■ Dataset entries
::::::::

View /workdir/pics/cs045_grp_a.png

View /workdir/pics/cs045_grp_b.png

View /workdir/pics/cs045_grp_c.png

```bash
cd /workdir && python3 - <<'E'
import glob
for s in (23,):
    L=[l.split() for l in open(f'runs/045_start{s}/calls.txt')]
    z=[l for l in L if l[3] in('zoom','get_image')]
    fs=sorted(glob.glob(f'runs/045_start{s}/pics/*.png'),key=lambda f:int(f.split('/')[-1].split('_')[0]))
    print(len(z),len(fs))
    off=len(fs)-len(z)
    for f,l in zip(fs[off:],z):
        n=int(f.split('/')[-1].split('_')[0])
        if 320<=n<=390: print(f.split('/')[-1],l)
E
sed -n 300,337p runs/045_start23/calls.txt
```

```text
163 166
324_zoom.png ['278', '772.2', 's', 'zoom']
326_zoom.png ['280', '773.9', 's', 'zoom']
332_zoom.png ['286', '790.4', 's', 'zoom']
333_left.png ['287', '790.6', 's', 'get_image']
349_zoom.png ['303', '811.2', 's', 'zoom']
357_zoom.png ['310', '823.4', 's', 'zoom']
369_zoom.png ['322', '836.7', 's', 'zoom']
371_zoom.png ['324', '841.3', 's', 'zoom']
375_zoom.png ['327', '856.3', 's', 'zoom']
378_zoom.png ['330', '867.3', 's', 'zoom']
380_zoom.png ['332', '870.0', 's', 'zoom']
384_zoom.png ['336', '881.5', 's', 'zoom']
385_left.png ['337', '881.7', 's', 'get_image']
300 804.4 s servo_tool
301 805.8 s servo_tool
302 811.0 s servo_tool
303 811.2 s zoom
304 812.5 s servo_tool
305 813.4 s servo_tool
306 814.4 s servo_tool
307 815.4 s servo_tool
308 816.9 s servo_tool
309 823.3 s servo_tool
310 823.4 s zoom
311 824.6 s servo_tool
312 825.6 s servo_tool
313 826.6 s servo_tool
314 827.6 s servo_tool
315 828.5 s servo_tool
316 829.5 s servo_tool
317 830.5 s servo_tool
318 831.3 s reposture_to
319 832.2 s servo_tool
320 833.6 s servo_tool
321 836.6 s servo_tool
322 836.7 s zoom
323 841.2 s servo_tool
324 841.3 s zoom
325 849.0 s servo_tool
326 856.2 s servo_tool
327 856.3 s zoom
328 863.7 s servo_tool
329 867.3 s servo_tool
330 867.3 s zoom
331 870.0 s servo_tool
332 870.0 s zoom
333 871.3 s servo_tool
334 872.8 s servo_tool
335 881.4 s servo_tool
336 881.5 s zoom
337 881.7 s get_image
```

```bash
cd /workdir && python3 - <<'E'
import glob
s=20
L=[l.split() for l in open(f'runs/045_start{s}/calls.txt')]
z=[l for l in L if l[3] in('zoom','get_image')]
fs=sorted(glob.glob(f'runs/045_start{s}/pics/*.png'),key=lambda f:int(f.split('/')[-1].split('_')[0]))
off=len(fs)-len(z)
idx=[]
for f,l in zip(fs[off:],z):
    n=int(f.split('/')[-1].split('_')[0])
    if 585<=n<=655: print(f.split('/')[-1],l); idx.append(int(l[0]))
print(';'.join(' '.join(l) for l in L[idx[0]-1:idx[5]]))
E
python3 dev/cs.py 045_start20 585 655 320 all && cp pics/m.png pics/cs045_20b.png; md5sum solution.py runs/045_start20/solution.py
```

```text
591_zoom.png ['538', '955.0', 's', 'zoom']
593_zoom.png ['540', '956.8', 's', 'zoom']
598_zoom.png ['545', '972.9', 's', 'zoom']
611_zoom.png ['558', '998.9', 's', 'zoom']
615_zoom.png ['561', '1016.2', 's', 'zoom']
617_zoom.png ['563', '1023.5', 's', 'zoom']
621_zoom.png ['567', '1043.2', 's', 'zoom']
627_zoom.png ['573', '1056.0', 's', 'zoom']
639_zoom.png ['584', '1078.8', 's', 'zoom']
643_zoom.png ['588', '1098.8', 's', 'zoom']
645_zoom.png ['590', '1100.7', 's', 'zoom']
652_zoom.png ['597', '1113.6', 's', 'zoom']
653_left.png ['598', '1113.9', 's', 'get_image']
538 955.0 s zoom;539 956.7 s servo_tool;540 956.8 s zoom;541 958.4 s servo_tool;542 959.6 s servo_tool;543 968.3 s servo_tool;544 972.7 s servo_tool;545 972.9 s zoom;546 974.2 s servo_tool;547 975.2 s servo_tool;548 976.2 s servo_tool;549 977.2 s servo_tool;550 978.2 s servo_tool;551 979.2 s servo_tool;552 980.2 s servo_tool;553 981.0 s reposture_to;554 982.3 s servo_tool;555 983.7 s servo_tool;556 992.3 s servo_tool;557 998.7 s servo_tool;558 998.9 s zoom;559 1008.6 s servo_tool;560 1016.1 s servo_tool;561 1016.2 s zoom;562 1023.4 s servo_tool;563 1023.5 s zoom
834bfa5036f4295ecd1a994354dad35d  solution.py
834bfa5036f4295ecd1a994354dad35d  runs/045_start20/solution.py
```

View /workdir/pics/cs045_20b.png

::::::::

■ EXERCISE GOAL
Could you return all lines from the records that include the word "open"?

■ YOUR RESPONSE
    L=[l.split() for l in open(f'runs/045_start{s}/calls.txt')]
L=[l.split() for l in open(f'runs/045_start{s}/calls.txt')]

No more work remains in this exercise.